Another asked, “Have you any reason to suspect that these people are working against British interests?”

“I have no data one way or the other. But they were headed south—how far south is open to speculation.”

They conferred until noon with the bronze man patiently fielding question after question, seeming to talk freely, but in fact volunteering no usable information beyond the gravity of the situation as it had already developed.

Doc Savage thought it prudent not to mention the sighting of the merman—or whatever the oceanic gargoyle was.

At length, the official stood up and said, “Thank you for your cooperation in this unpleasant matter. You are free to depart Hamilton at any time.”

Doc Savage stood up and thanked everyone, saying, “Since we do not have a definite destination in mind, we may stay in port some while before we depart.”

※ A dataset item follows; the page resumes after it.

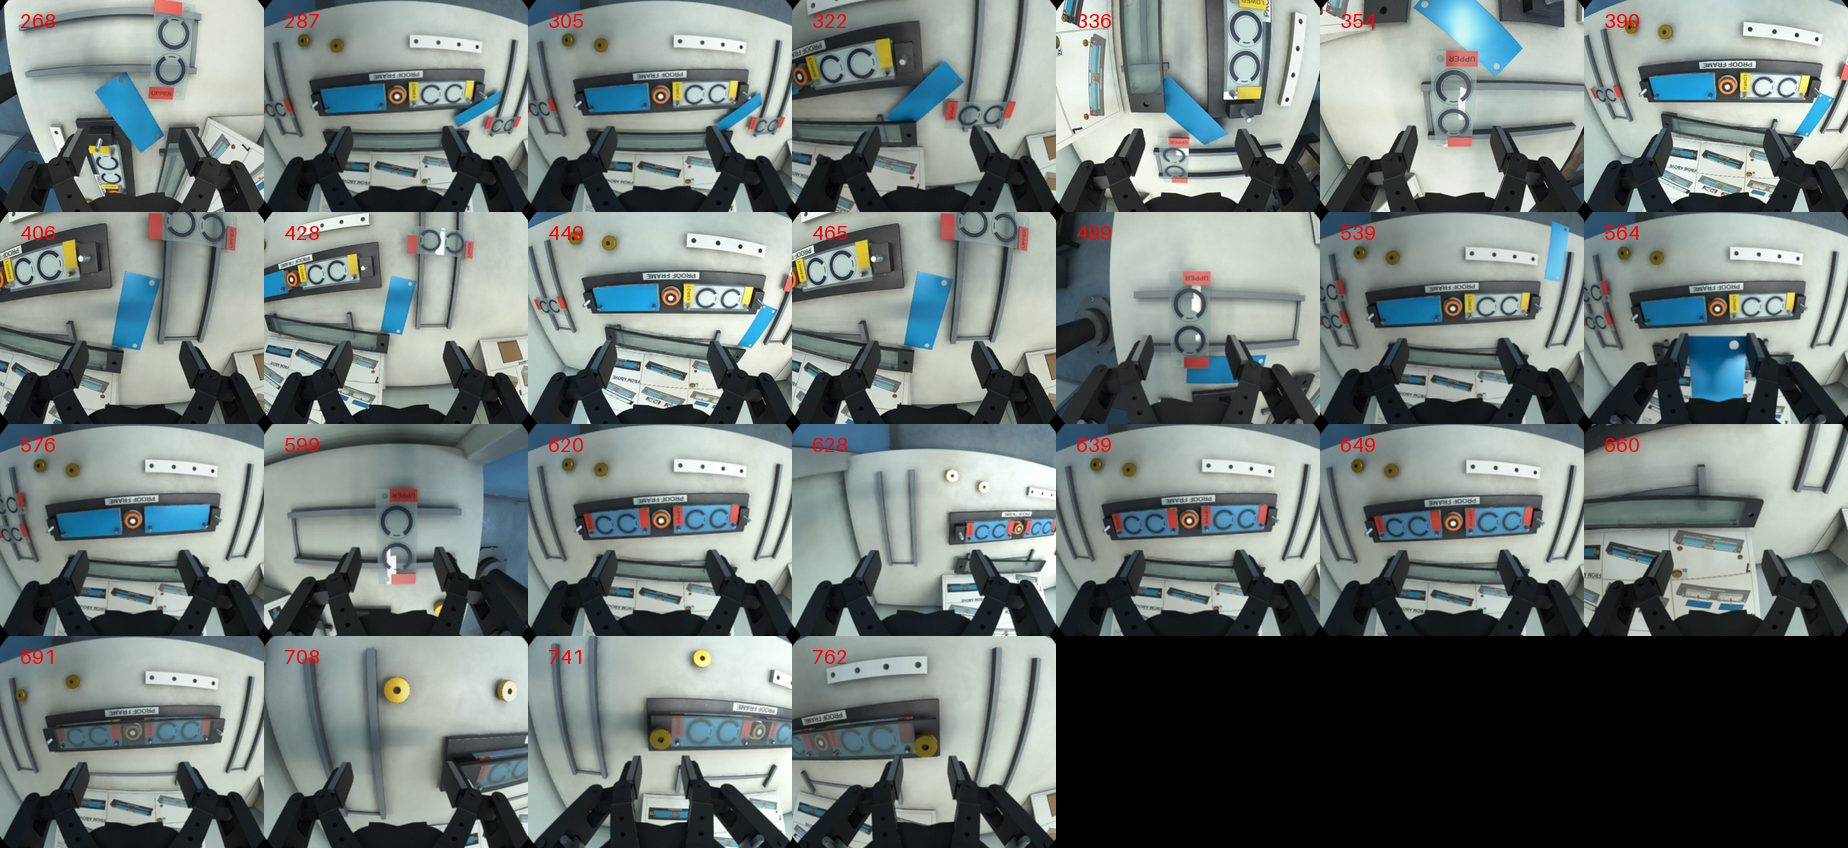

“Be careful to apprise us of any developments which may affect British interests,” reminded the chief official. He was very grave in his tone.

“Yes,” added another. “Concealing information of vital interest to the Crown during wartime would be very inadvisable. Very.”

With that not-so-veiled threat hanging in the air, the bronze man left the building.

DOC SAVAGE collected his men in the waiting area, and said, “Let us repair to our boat.”

Puzzled, Ham asked, “We are not being detained?”

“Our services are very much appreciated, so we have been let go with a warning.”

“They have some nerve warning us,” grumbled Long Tom.

“Nonetheless,” said of the bronze man quietly, “it would be best if we took possession of the
Stormalong
immediately.”

The official car was waiting to take them where they wished to go. They rode in silence back to the waterfront. By this time, news of Doc Savage’s arrival in Bermuda had reached the fourth estate. There was a crowd of reporters ready and eager to interview the notoriously publicity-averse bronze man.